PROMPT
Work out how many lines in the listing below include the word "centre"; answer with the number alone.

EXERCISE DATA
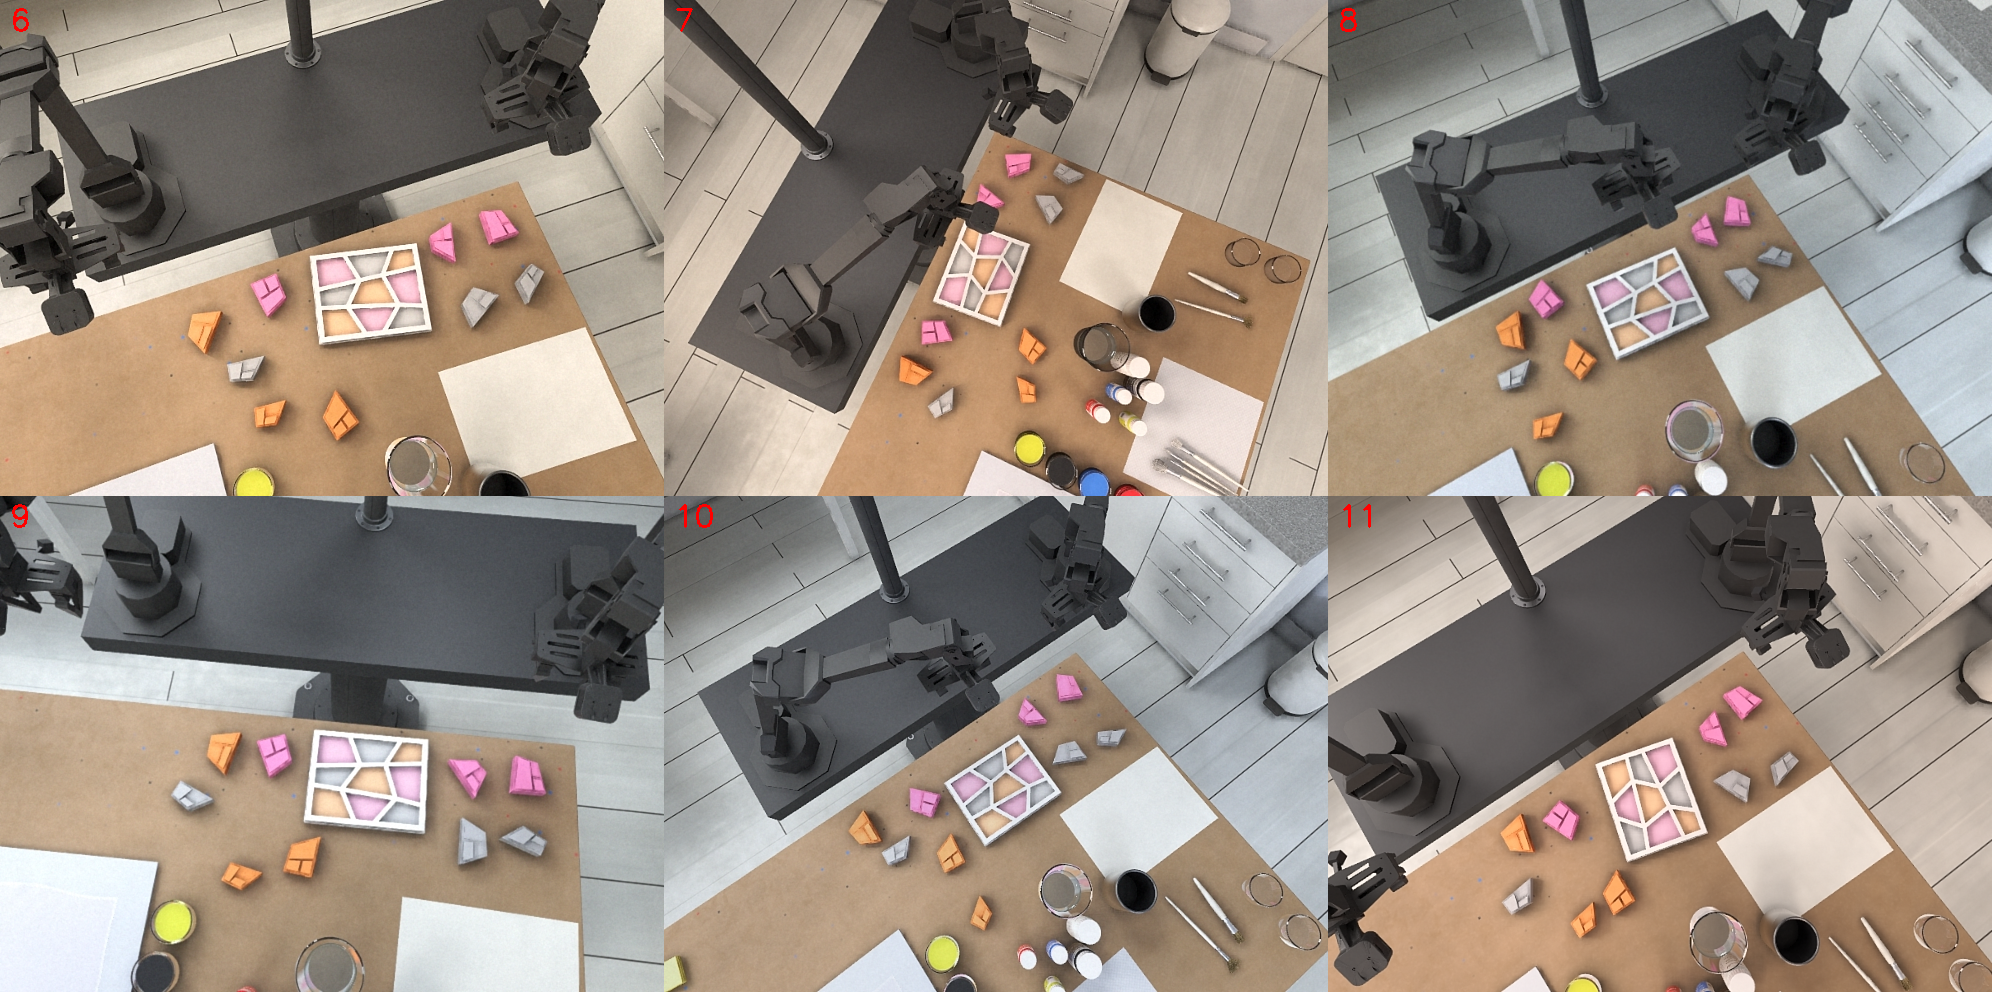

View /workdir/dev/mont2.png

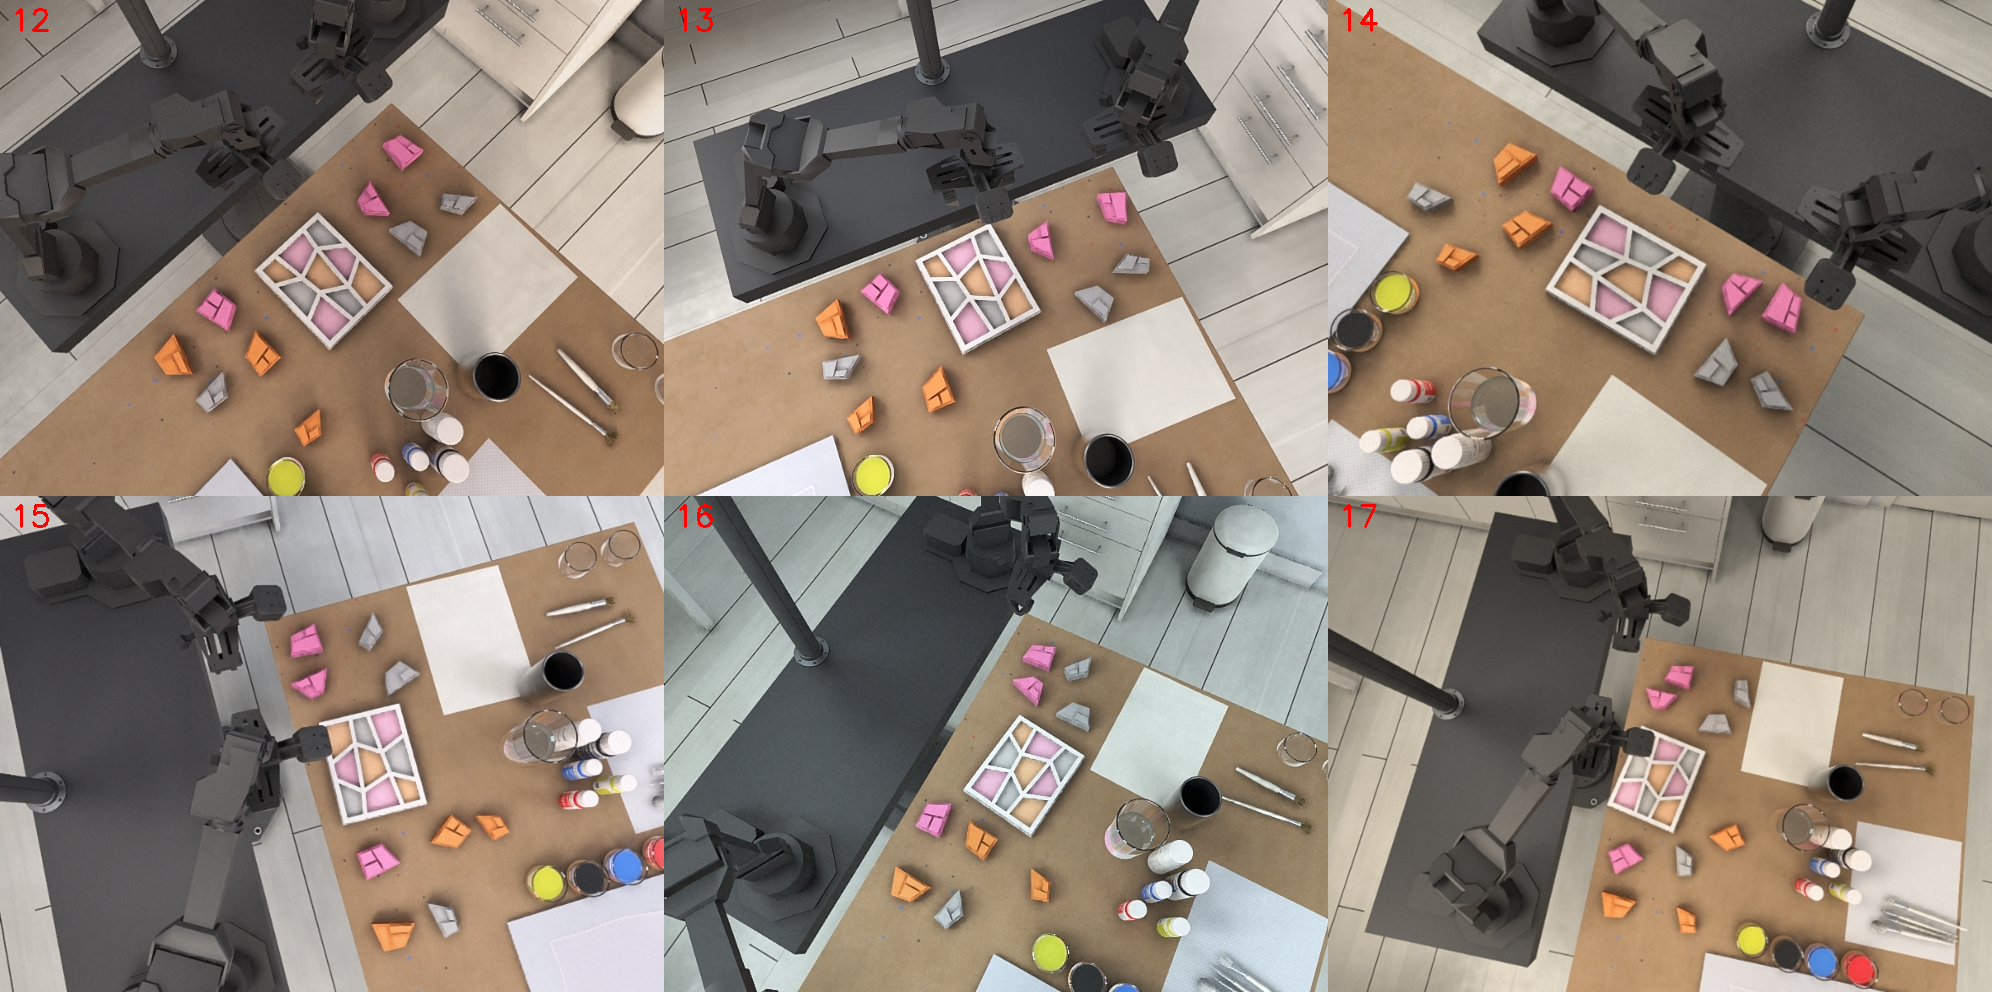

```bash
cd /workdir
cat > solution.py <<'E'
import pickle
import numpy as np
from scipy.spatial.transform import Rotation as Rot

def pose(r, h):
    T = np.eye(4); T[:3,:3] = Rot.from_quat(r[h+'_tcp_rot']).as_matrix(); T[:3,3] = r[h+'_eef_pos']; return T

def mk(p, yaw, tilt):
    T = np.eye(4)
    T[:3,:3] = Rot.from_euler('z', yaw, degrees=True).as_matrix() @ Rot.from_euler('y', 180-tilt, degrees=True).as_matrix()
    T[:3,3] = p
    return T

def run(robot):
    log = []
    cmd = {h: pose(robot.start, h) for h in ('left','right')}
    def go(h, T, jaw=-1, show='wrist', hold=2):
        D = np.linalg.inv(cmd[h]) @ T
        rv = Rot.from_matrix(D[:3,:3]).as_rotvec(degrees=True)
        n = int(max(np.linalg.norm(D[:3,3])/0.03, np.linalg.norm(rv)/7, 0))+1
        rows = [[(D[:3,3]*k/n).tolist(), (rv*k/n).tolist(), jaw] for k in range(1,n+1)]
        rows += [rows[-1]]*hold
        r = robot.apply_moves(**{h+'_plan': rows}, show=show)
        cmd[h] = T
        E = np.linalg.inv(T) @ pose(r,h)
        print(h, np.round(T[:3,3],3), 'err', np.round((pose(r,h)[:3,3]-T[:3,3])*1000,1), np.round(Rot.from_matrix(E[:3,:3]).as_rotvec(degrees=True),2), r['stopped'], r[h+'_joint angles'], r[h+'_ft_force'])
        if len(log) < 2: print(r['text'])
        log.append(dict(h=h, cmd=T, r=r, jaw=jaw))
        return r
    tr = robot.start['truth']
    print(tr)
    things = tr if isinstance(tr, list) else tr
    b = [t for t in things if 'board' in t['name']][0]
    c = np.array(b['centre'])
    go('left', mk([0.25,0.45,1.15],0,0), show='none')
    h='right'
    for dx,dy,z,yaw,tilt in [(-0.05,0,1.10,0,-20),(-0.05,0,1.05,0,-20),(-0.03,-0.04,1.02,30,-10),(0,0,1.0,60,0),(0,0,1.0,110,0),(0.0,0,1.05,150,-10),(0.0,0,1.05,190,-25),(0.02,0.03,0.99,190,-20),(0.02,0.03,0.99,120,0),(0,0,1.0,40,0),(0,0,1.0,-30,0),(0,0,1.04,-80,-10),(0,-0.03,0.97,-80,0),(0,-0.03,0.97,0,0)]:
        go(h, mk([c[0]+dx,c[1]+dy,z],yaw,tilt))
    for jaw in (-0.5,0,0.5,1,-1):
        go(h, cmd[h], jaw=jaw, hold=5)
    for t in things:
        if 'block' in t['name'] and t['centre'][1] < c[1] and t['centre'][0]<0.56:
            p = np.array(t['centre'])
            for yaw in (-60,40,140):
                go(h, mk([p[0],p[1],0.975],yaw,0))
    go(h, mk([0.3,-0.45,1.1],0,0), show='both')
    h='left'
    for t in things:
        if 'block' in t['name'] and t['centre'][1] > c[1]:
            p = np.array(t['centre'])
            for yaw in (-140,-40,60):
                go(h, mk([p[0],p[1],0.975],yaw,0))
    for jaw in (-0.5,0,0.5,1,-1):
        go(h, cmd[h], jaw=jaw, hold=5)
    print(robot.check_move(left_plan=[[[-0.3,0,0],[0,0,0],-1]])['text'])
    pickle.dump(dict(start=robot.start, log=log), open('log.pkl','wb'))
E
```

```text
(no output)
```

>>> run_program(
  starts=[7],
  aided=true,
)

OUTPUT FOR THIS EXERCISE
5